很快,家里人不知道通过什么渠道,得知了我回国并高升买房的消息。
一个周末的傍晚,门铃响了。
透过猫眼,我看到了三个熟悉又陌生的身影。
他们站在我家门口,衣着朴素,脸上带着显而易见的局促和不安。
父亲手里拎着一袋水果,母亲眼神躲闪,林琳则低着头,盯着自己的鞋尖。
我犹豫了片刻,还是打开了门。
空气瞬间凝固。
他们看着我,张了张嘴,却发不出任何声音。
眼前的我,与他们记忆中那个,总是疲惫隐忍的女儿判若两人。
我穿着质地精良的家居服,气色红润。
身后是宽敞明亮,装修雅致的玄关。
“念念......”母亲最终先开了口,声音干涩沙哑。
“我们听说你回来了,买了房子,就,就想来看看你。”
父亲把水果往前递了递,动作僵硬。
“给你带了点你以前爱吃的。”
林琳始终没有抬头,肩膀微微耸动,像是在极力克制着什么。
我没有让他们进去的意思,站在门口,语气疏离而客气。
“谢谢,你们有心了。不过我家里不方便招待客人,有什么话就在这里说吧。”
母亲的眼圈瞬间红了,泪水涌了上来。
“念念,妈妈知道,知道没脸来见你。
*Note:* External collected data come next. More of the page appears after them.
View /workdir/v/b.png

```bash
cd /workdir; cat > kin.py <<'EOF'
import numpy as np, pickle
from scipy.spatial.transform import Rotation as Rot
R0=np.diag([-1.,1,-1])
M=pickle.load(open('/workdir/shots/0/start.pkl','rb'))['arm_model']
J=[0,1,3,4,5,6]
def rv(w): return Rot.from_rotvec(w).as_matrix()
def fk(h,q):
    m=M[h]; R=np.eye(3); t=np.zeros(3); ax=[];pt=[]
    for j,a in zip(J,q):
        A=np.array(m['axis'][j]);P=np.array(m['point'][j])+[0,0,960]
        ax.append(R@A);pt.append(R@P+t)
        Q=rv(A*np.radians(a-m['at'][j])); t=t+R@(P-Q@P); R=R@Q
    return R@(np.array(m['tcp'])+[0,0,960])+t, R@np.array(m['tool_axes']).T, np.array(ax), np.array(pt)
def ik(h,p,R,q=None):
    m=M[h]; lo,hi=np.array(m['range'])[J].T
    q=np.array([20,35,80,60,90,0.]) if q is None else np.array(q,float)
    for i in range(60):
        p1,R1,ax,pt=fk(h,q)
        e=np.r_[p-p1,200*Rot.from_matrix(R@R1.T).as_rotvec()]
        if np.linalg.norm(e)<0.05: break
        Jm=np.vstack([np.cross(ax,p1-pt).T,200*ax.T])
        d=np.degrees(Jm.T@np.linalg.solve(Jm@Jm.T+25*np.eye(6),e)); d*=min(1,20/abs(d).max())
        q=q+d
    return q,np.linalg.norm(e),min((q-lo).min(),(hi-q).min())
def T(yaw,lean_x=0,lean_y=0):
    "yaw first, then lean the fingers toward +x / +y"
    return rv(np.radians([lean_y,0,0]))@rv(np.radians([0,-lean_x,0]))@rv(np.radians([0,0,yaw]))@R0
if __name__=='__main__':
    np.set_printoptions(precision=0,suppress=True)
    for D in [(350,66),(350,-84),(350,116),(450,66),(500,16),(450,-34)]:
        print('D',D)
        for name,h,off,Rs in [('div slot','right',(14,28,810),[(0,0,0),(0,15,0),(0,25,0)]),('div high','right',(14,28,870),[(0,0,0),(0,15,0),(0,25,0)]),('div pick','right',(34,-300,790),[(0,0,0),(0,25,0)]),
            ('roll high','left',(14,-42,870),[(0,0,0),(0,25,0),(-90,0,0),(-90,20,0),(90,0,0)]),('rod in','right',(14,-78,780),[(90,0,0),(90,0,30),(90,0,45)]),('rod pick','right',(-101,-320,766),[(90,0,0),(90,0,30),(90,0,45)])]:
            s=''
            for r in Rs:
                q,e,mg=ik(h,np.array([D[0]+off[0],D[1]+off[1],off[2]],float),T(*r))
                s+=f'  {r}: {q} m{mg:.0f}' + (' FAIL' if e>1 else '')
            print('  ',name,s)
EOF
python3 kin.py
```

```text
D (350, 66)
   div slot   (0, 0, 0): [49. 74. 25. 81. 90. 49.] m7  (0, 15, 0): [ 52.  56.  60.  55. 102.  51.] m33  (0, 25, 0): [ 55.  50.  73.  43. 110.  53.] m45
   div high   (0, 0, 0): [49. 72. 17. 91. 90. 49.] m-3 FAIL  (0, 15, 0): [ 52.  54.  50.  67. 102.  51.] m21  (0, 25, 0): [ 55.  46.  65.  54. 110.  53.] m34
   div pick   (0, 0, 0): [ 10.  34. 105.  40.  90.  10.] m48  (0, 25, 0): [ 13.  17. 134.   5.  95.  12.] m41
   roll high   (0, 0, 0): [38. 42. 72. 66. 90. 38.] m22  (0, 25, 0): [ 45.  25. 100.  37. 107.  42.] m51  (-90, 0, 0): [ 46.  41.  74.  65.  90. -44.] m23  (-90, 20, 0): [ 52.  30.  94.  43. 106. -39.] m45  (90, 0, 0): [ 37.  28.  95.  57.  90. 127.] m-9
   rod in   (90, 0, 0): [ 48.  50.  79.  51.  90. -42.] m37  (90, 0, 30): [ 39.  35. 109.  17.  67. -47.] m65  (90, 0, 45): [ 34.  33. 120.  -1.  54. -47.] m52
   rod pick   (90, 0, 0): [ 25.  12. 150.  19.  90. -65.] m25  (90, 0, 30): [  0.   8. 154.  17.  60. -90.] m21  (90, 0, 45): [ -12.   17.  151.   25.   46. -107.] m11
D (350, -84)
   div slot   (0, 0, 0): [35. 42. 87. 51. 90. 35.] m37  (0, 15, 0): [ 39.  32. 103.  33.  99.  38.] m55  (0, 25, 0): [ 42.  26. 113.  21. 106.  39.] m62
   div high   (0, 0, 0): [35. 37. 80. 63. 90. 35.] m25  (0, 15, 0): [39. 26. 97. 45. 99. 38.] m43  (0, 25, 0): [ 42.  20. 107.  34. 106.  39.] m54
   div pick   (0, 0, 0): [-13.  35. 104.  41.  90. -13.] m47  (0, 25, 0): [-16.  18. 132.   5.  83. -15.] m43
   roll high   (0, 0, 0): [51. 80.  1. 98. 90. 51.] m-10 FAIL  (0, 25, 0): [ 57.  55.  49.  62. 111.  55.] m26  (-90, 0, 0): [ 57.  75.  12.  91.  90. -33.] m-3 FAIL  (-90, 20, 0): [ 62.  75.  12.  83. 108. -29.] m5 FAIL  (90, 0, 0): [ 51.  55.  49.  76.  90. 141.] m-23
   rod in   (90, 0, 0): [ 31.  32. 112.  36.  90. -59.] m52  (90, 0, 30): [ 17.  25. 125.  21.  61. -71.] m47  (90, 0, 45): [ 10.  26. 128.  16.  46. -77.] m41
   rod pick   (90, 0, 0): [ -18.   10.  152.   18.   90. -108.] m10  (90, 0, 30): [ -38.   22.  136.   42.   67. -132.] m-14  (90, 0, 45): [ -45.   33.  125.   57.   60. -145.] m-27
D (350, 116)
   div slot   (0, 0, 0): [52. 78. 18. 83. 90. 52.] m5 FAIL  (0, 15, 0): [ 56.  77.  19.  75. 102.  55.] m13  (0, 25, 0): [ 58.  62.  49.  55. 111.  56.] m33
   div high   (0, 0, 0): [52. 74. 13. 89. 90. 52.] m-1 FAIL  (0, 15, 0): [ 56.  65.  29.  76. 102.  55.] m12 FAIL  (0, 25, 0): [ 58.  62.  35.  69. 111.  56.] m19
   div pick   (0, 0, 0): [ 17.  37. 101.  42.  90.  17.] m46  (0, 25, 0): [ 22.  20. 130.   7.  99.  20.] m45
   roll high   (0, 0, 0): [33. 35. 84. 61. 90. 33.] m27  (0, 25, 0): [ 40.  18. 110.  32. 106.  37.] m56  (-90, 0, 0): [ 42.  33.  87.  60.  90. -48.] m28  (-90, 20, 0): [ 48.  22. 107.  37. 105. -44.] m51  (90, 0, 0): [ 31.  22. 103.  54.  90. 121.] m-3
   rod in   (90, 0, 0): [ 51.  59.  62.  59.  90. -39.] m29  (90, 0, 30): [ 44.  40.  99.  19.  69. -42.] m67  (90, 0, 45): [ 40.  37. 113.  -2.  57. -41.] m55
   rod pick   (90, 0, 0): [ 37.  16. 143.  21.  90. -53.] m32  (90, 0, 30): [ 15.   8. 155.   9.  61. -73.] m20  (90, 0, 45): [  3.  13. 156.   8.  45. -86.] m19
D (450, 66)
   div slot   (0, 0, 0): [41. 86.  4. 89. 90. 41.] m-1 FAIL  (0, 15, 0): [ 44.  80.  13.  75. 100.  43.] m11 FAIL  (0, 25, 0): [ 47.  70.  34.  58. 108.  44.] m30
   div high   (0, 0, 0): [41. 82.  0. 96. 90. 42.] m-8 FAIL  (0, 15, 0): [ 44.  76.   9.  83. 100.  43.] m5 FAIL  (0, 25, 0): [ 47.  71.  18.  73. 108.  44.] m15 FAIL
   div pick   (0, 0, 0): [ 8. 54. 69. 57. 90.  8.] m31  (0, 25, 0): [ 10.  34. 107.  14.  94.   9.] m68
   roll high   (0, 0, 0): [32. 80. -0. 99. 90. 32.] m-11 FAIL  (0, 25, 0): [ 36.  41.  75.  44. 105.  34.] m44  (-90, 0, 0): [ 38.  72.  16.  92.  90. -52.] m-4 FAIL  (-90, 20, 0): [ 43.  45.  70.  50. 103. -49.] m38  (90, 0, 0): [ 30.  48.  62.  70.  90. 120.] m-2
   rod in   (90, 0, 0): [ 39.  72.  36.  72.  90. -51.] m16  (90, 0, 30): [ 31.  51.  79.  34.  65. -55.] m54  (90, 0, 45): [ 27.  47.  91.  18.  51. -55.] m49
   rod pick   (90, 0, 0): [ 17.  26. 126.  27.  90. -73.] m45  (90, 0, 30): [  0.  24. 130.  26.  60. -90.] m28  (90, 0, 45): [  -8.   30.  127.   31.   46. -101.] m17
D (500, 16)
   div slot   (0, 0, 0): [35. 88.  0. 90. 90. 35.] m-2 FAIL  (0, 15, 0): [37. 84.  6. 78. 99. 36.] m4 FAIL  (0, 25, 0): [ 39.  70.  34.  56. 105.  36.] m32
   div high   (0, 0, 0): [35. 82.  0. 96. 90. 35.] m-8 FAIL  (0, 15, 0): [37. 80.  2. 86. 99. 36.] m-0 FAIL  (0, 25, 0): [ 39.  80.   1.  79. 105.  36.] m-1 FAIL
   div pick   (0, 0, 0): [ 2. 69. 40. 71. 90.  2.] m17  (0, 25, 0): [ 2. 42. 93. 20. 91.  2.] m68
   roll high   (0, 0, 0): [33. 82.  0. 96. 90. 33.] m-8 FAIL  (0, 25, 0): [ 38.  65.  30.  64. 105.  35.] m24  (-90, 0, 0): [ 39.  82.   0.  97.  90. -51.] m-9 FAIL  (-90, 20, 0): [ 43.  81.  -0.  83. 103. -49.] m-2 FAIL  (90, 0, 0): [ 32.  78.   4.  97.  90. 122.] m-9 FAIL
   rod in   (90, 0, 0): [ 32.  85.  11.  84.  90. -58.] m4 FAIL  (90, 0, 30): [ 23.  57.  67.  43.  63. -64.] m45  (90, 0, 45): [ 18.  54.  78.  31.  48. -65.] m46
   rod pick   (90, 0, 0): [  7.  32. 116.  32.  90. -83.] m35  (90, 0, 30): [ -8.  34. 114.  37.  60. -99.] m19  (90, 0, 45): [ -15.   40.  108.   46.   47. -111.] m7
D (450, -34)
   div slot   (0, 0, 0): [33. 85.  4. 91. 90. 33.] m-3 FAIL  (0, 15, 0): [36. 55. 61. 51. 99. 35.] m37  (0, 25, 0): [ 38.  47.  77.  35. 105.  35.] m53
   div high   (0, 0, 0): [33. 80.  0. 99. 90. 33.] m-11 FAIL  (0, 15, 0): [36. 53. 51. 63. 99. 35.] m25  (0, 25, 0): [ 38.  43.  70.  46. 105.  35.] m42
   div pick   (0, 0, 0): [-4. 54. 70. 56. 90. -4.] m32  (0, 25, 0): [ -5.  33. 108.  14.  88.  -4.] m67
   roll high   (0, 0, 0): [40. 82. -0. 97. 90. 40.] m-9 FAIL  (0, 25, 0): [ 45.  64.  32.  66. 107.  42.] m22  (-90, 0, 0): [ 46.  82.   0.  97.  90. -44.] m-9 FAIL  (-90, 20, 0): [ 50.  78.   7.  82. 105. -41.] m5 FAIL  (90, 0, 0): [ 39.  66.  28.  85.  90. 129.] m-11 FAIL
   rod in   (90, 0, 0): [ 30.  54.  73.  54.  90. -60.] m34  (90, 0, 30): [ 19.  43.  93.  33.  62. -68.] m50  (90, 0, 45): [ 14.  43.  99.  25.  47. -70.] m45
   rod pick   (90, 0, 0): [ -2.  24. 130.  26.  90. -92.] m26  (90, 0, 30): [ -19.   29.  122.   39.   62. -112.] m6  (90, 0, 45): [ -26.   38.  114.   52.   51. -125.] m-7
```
以前都是我们糊涂,是我们对不起你......”
父亲重重地叹了口气。
“是爸混账。不该那样对你。你出息了,爸,替你高兴。”
我静静地听着,没有回应。
这些道歉,来得太迟,也早已失去了意义。
这时,林琳突然抬起头,脸上满是泪水,她像是用尽了全身力气,哽咽着说。
“姐,对不起!真的对不起!我以前太不懂事了。”
她泣不成声。
“我现在才知道生活有多难,才知道你当初有多不容易。我错了,姐......”
我看着他们三人站在我面前,痛哭流涕,忏悔不已。
曾经,我多么渴望能得到他们的认可和公平的对待。
但此刻,这一切在我眼中,只剩下历经风雨后的云淡风轻。
我淡淡地打断他们。
“我接受了你们的道歉。但我的人生,已经翻篇了。”
我顿了顿,继续说道。
“法律规定的赡养义务,我会履行。每个月我会按时打一笔钱到以前的账户。除此之外,我希望我们彼此不要再打扰对方的生活。”
说完,我后退一步,准备关门。
“念念!”母亲凄厉地叫了一声,伸出手似乎想抓住什么。
我停下动作,看着他们,最后说了一句。
“保重身体。”
然后,我轻轻关上了门,也将那些沉重的过往,彻底关在了门外。
门外隐约传来母亲压抑的哭声和父亲无奈的叹息。
但这一切,终于不再与我相关。
我走到巨大的落地窗前,俯瞰着城市的万家灯火。
这里,是我靠自己挣来的天地。
我不再需要任何人的“支持”来获得安全感。
因为我自己,就是最坚实的依靠。